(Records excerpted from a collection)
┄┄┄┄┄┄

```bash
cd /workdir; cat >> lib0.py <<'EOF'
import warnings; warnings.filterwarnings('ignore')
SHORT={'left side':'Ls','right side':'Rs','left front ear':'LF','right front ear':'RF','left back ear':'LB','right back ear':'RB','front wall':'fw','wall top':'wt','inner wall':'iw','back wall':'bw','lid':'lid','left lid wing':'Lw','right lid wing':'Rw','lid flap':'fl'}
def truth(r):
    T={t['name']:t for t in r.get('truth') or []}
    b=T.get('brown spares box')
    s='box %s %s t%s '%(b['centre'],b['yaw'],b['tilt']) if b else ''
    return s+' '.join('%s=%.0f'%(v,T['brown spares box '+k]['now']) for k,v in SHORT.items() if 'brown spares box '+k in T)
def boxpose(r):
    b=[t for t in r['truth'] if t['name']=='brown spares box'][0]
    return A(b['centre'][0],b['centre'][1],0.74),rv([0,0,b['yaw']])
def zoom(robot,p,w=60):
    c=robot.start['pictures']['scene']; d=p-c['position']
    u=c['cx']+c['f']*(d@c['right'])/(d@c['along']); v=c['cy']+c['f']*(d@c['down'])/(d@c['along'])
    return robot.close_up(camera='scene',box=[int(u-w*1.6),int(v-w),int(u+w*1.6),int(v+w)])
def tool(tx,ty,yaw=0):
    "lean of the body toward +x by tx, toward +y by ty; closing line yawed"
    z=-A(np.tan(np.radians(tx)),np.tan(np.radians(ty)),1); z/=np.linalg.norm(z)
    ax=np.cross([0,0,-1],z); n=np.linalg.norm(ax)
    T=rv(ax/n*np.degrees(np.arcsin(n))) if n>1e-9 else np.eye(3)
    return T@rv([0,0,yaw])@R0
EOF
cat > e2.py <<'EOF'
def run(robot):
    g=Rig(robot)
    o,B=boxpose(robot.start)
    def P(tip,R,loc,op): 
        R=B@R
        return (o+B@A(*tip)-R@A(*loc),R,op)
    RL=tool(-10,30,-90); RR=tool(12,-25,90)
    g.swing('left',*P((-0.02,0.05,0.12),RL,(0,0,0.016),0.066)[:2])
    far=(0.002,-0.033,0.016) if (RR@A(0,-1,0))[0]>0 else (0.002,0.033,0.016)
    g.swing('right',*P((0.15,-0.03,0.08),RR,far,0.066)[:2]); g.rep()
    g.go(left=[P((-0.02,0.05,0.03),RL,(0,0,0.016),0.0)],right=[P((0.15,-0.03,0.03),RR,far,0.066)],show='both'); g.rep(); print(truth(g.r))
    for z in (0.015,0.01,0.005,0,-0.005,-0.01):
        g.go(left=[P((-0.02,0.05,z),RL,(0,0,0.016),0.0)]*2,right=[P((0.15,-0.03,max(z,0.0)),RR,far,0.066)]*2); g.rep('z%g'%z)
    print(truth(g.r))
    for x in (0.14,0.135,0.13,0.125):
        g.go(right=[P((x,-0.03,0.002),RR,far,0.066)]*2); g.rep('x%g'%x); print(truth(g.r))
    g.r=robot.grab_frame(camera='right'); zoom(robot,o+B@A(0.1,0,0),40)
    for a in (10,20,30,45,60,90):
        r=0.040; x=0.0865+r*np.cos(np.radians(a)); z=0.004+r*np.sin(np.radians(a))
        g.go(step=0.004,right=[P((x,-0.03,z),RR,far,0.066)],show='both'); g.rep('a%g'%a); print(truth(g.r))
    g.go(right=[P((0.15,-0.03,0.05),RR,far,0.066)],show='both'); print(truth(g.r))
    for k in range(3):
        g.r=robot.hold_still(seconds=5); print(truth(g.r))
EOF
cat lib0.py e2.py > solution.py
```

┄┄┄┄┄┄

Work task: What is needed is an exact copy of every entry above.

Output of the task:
```bash
cd /workdir; cat >> lib0.py <<'EOF'
import warnings; warnings.filterwarnings('ignore')
SHORT={'left side':'Ls','right side':'Rs','left front ear':'LF','right front ear':'RF','left back ear':'LB','right back ear':'RB','front wall':'fw','wall top':'wt','inner wall':'iw','back wall':'bw','lid':'lid','left lid wing':'Lw','right lid wing':'Rw','lid flap':'fl'}
def truth(r):
    T={t['name']:t for t in r.get('truth') or []}
    b=T.get('brown spares box')
    s='box %s %s t%s '%(b['centre'],b['yaw'],b['tilt']) if b else ''
    return s+' '.join('%s=%.0f'%(v,T['brown spares box '+k]['now']) for k,v in SHORT.items() if 'brown spares box '+k in T)
def boxpose(r):
    b=[t for t in r['truth'] if t['name']=='brown spares box'][0]
    return A(b['centre'][0],b['centre'][1],0.74),rv([0,0,b['yaw']])
def zoom(robot,p,w=60):
    c=robot.start['pictures']['scene']; d=p-c['position']
    u=c['cx']+c['f']*(d@c['right'])/(d@c['along']); v=c['cy']+c['f']*(d@c['down'])/(d@c['along'])
    return robot.close_up(camera='scene',box=[int(u-w*1.6),int(v-w),int(u+w*1.6),int(v+w)])
def tool(tx,ty,yaw=0):
    "lean of the body toward +x by tx, toward +y by ty; closing line yawed"
    z=-A(np.tan(np.radians(tx)),np.tan(np.radians(ty)),1); z/=np.linalg.norm(z)
    ax=np.cross([0,0,-1],z); n=np.linalg.norm(ax)
    T=rv(ax/n*np.degrees(np.arcsin(n))) if n>1e-9 else np.eye(3)
    return T@rv([0,0,yaw])@R0
EOF
cat > e2.py <<'EOF'
def run(robot):
    g=Rig(robot)
    o,B=boxpose(robot.start)
    def P(tip,R,loc,op): 
        R=B@R
        return (o+B@A(*tip)-R@A(*loc),R,op)
    RL=tool(-10,30,-90); RR=tool(12,-25,90)
    g.swing('left',*P((-0.02,0.05,0.12),RL,(0,0,0.016),0.066)[:2])
    far=(0.002,-0.033,0.016) if (RR@A(0,-1,0))[0]>0 else (0.002,0.033,0.016)
    g.swing('right',*P((0.15,-0.03,0.08),RR,far,0.066)[:2]); g.rep()
    g.go(left=[P((-0.02,0.05,0.03),RL,(0,0,0.016),0.0)],right=[P((0.15,-0.03,0.03),RR,far,0.066)],show='both'); g.rep(); print(truth(g.r))
    for z in (0.015,0.01,0.005,0,-0.005,-0.01):
        g.go(left=[P((-0.02,0.05,z),RL,(0,0,0.016),0.0)]*2,right=[P((0.15,-0.03,max(z,0.0)),RR,far,0.066)]*2); g.rep('z%g'%z)
    print(truth(g.r))
    for x in (0.14,0.135,0.13,0.125):
        g.go(right=[P((x,-0.03,0.002),RR,far,0.066)]*2); g.rep('x%g'%x); print(truth(g.r))
    g.r=robot.grab_frame(camera='right'); zoom(robot,o+B@A(0.1,0,0),40)
    for a in (10,20,30,45,60,90):
        r=0.040; x=0.0865+r*np.cos(np.radians(a)); z=0.004+r*np.sin(np.radians(a))
        g.go(step=0.004,right=[P((x,-0.03,z),RR,far,0.066)],show='both'); g.rep('a%g'%a); print(truth(g.r))
    g.go(right=[P((0.15,-0.03,0.05),RR,far,0.066)],show='both'); print(truth(g.r))
    for k in range(3):
        g.r=robot.hold_still(seconds=5); print(truth(g.r))
EOF
cat lib0.py e2.py > solution.py
```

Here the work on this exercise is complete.